Sem dúvida, a complexidade dos problemas que caracterizam os sistemas de saúde requer uma multiplicidade de métodos e perspectivas de análise para identificar e implementar soluções adequadas. Nesse sentido, um pluralismo metodológico baseado numa concepção integrada e multidisciplinar tornou-se fundamental no campo de estudo definido como “pesquisa em serviços de saúde” (Health Services Research), no qual, para além das ciências biomédicas e da epidemiologia, é imprescindível a contribuição das ciências sociais, não entendidas somente como economia e estatística, mas também como sociologia, antropologia e psicologia social, dentre outras disciplinas.
Há um amplo consenso de que os métodos qualitativos enriquecem o nosso conhecimento sobre saúde e organização dos cuidados de saúde e, ao mesmo tempo, melhoram a descrição e explicação de fenómenos complexos e emergentes. A abordagem qualitativa, tal como assinalam inúmeros estudiosos, possui uma perspectiva privilegiada para compreender os fenómenos dentro do seu próprio contexto e descobrir as ligações entre conceitos e comportamentos, permitindo aos investigadores gerar ou refinar as teorias e os marcos conceituais (Bradley et al. 2007).
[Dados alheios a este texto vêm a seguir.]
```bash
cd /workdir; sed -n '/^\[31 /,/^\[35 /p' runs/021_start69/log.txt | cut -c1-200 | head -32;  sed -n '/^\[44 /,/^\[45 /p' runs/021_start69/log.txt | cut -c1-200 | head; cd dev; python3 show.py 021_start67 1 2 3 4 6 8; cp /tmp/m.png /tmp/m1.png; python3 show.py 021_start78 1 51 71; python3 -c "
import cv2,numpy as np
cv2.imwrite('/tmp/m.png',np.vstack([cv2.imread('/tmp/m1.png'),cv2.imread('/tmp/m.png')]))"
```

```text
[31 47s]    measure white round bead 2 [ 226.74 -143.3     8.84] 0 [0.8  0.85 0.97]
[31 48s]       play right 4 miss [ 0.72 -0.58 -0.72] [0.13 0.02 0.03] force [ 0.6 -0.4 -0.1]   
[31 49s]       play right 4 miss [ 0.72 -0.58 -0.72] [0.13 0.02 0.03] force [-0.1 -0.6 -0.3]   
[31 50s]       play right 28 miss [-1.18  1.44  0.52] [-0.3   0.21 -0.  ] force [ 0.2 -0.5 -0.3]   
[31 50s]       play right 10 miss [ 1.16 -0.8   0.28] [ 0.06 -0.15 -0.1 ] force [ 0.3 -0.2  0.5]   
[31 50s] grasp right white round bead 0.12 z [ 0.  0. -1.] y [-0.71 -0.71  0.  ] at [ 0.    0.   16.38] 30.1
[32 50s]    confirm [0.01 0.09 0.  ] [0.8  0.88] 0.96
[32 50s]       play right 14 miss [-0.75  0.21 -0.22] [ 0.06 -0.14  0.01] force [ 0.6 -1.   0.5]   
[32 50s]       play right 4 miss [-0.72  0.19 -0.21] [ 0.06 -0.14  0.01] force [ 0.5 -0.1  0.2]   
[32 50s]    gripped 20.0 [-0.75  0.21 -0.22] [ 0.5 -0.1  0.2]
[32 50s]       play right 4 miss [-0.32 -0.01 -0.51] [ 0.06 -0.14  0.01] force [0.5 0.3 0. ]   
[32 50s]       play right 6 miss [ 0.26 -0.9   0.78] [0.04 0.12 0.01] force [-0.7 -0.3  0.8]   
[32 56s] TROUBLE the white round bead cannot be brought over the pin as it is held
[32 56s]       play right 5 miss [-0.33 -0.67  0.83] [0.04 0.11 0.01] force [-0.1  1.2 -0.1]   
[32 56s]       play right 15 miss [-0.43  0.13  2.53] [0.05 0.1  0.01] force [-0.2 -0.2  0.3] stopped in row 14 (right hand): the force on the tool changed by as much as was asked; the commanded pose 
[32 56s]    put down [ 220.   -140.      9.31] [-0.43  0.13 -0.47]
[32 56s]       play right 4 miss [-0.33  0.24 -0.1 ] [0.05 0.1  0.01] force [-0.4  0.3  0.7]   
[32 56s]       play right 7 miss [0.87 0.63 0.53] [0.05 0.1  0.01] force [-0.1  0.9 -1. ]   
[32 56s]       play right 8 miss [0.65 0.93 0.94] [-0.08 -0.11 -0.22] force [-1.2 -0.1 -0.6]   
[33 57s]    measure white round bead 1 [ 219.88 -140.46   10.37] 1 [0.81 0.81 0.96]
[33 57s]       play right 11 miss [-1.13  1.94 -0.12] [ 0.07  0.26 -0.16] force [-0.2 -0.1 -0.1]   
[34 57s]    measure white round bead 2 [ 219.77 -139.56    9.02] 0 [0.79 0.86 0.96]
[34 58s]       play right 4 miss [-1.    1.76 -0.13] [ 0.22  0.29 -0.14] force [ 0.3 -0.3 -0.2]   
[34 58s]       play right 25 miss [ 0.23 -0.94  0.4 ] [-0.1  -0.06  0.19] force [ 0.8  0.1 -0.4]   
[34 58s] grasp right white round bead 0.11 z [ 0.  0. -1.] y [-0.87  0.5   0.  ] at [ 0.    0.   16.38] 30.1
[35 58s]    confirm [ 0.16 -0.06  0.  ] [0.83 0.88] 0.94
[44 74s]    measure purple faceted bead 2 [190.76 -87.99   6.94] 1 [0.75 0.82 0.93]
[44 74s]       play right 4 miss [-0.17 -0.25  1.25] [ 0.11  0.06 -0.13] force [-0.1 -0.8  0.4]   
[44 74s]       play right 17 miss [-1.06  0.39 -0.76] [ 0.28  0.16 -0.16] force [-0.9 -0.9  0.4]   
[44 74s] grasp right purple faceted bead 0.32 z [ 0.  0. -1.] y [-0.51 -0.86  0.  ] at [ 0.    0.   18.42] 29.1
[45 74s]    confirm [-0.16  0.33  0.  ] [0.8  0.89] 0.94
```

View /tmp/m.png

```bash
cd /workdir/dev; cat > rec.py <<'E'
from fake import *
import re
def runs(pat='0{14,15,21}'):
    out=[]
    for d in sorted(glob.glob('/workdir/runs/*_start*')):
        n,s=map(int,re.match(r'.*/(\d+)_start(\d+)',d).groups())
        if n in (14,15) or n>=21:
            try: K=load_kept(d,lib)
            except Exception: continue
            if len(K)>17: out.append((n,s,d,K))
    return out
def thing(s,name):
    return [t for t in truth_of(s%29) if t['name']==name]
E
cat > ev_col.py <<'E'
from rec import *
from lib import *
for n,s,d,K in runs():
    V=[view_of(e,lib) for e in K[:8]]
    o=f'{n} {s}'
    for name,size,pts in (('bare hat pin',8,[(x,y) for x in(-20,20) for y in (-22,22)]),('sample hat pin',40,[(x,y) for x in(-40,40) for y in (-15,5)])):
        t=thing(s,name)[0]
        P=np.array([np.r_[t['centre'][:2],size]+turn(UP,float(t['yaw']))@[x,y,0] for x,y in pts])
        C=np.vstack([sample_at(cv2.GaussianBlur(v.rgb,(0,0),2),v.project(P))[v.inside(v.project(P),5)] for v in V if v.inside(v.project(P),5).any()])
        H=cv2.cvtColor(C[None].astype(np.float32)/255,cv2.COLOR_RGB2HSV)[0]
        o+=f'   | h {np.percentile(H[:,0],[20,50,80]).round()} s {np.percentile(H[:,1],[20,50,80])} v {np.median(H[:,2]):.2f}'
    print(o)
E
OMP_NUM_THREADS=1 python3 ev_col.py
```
O crescente papel desempenhado pelos métodos qualitativos no campo da saúde reflete a necessidade de aprofundar o conhecimento do ambiente natural (naturalistic setting) dos fenómenos analisados, a importância de compreender o contexto das intervenções, a complexidade de introduzir inovações sociais, assim como a rapidez das mudanças tecnologicas e organizacionais no setor da saúde. Há uma ampla concordância sobre o fato de que as questões relativas à natureza, às percepções e ao significado da experiência de saúde e doença são melhor abordadas pelos estudos qualitativos que, entre outras qualidades, permitem também compreender a voz e a experiência dos que geralmente são poucos escutados nos serviços de saúde (Rundall et al., 1999).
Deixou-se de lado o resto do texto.